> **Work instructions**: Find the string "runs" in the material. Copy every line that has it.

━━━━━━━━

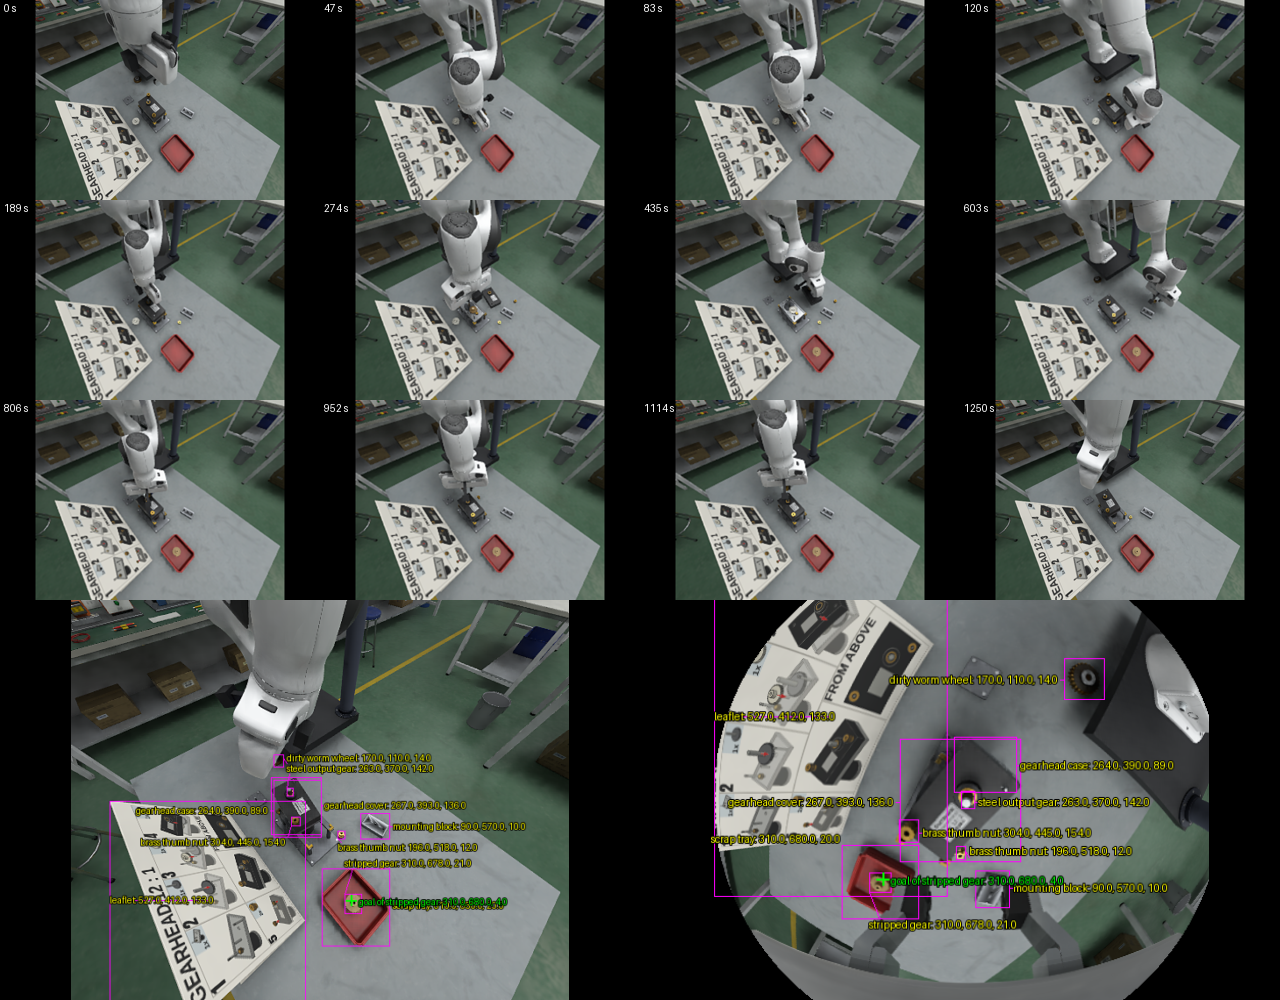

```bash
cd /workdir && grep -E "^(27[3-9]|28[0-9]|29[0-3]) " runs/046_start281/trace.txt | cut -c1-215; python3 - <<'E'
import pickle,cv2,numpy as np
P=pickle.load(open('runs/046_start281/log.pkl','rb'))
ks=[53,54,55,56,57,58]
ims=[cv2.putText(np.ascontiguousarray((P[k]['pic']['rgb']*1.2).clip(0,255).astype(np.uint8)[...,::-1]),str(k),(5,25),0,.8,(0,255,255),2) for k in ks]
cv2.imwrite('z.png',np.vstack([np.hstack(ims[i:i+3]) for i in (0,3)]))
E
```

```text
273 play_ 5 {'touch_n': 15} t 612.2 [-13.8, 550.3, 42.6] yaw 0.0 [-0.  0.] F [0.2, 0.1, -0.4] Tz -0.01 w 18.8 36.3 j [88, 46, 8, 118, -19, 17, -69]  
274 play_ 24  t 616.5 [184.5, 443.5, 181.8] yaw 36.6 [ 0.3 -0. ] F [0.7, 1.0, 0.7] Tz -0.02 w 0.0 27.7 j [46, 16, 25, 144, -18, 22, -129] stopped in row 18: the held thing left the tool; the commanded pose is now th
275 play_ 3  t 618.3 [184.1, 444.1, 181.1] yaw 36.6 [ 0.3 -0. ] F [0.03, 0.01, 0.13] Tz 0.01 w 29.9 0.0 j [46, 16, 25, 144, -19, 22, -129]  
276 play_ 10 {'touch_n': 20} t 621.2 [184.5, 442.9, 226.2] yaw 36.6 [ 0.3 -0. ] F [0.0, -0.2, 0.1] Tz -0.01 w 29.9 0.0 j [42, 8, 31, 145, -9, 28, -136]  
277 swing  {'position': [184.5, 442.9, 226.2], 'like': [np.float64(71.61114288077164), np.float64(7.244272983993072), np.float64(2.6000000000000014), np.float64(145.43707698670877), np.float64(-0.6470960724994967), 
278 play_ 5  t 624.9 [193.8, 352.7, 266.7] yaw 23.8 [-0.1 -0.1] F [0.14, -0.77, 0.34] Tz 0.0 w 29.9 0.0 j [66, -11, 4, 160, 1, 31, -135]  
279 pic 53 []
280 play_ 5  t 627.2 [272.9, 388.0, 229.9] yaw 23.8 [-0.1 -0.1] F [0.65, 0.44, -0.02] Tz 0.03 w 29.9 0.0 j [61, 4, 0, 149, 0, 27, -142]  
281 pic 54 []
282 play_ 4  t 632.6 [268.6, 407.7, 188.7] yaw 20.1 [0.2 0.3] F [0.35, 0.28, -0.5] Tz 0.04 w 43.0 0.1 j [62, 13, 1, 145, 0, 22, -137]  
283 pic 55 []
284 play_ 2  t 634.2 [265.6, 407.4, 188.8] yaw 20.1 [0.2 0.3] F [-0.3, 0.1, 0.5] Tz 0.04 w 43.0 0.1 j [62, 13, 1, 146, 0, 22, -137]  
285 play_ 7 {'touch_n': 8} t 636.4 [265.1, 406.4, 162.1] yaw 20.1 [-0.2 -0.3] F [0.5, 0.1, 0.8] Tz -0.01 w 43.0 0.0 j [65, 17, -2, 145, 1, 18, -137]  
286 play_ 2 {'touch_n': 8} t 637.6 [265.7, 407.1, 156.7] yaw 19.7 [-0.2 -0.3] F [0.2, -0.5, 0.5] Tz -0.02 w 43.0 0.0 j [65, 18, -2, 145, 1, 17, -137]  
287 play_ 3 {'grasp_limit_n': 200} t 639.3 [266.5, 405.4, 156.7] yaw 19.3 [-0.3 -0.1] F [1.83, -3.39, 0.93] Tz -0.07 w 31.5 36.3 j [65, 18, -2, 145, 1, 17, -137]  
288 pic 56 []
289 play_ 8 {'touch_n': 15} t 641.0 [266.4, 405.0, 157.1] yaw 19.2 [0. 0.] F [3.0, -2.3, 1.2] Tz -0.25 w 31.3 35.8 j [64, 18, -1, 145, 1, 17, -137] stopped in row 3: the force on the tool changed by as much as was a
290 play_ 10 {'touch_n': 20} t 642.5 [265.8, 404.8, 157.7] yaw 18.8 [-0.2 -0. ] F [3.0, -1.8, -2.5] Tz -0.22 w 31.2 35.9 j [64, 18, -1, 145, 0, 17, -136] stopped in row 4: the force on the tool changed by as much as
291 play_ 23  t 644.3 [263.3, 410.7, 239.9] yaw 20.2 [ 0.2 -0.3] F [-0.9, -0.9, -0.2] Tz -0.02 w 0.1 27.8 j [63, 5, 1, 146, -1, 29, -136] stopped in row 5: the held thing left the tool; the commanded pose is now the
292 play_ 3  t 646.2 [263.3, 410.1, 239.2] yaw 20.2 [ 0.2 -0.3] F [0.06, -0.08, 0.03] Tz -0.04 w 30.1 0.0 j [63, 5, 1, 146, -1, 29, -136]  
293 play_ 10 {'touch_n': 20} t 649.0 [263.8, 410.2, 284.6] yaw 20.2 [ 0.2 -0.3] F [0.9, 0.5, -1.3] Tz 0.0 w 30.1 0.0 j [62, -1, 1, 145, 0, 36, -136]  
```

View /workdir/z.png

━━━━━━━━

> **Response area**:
cd /workdir && grep -E "^(27[3-9]|28[0-9]|29[0-3]) " runs/046_start281/trace.txt | cut -c1-215; python3 - <<'E'
P=pickle.load(open('runs/046_start281/log.pkl','rb'))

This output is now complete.